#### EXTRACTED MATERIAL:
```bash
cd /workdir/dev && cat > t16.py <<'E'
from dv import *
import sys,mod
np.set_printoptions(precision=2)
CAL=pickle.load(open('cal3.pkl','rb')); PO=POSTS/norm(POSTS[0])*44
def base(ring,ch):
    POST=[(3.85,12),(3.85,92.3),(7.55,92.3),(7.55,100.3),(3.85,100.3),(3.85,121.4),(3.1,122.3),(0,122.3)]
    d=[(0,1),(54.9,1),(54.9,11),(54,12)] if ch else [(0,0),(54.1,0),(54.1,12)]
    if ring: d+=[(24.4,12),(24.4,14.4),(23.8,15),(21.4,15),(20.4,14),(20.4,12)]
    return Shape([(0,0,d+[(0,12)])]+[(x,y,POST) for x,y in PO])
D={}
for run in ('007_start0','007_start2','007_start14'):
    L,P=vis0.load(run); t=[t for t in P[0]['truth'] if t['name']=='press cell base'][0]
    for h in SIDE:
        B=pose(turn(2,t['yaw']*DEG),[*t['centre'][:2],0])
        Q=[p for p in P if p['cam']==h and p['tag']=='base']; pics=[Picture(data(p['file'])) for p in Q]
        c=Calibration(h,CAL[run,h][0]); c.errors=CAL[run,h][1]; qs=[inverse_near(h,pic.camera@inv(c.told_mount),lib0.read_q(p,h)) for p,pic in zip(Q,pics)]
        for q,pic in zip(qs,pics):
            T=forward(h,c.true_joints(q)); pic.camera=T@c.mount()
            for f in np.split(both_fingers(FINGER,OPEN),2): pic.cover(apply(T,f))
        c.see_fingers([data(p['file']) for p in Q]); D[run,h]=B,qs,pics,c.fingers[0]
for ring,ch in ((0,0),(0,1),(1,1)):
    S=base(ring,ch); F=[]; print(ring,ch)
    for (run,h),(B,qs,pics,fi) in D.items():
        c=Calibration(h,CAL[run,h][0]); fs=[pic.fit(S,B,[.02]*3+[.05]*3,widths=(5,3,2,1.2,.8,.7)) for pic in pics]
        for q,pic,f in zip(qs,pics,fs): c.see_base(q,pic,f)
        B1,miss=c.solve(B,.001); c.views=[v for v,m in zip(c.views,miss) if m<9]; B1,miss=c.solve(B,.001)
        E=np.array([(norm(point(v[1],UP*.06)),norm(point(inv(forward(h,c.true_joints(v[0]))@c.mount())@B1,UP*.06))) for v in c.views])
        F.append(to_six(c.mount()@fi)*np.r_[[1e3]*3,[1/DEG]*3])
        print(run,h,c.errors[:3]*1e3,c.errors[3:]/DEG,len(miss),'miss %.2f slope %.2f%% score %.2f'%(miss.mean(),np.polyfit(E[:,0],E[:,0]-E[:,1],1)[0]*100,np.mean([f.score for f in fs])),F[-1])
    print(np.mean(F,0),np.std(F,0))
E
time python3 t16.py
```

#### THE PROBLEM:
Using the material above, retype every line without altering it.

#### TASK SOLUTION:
```bash
cd /workdir/dev && cat > t16.py <<'E'
from dv import *
import sys,mod
np.set_printoptions(precision=2)
CAL=pickle.load(open('cal3.pkl','rb')); PO=POSTS/norm(POSTS[0])*44
def base(ring,ch):
    POST=[(3.85,12),(3.85,92.3),(7.55,92.3),(7.55,100.3),(3.85,100.3),(3.85,121.4),(3.1,122.3),(0,122.3)]
    d=[(0,1),(54.9,1),(54.9,11),(54,12)] if ch else [(0,0),(54.1,0),(54.1,12)]
    if ring: d+=[(24.4,12),(24.4,14.4),(23.8,15),(21.4,15),(20.4,14),(20.4,12)]
    return Shape([(0,0,d+[(0,12)])]+[(x,y,POST) for x,y in PO])
D={}
for run in ('007_start0','007_start2','007_start14'):
    L,P=vis0.load(run); t=[t for t in P[0]['truth'] if t['name']=='press cell base'][0]
    for h in SIDE:
        B=pose(turn(2,t['yaw']*DEG),[*t['centre'][:2],0])
        Q=[p for p in P if p['cam']==h and p['tag']=='base']; pics=[Picture(data(p['file'])) for p in Q]
        c=Calibration(h,CAL[run,h][0]); c.errors=CAL[run,h][1]; qs=[inverse_near(h,pic.camera@inv(c.told_mount),lib0.read_q(p,h)) for p,pic in zip(Q,pics)]
        for q,pic in zip(qs,pics):
            T=forward(h,c.true_joints(q)); pic.camera=T@c.mount()
            for f in np.split(both_fingers(FINGER,OPEN),2): pic.cover(apply(T,f))
        c.see_fingers([data(p['file']) for p in Q]); D[run,h]=B,qs,pics,c.fingers[0]
for ring,ch in ((0,0),(0,1),(1,1)):
    S=base(ring,ch); F=[]; print(ring,ch)
    for (run,h),(B,qs,pics,fi) in D.items():
        c=Calibration(h,CAL[run,h][0]); fs=[pic.fit(S,B,[.02]*3+[.05]*3,widths=(5,3,2,1.2,.8,.7)) for pic in pics]
        for q,pic,f in zip(qs,pics,fs): c.see_base(q,pic,f)
        B1,miss=c.solve(B,.001); c.views=[v for v,m in zip(c.views,miss) if m<9]; B1,miss=c.solve(B,.001)
        E=np.array([(norm(point(v[1],UP*.06)),norm(point(inv(forward(h,c.true_joints(v[0]))@c.mount())@B1,UP*.06))) for v in c.views])
        F.append(to_six(c.mount()@fi)*np.r_[[1e3]*3,[1/DEG]*3])
        print(run,h,c.errors[:3]*1e3,c.errors[3:]/DEG,len(miss),'miss %.2f slope %.2f%% score %.2f'%(miss.mean(),np.polyfit(E[:,0],E[:,0]-E[:,1],1)[0]*100,np.mean([f.score for f in fs])),F[-1])
    print(np.mean(F,0),np.std(F,0))
E
time python3 t16.py
```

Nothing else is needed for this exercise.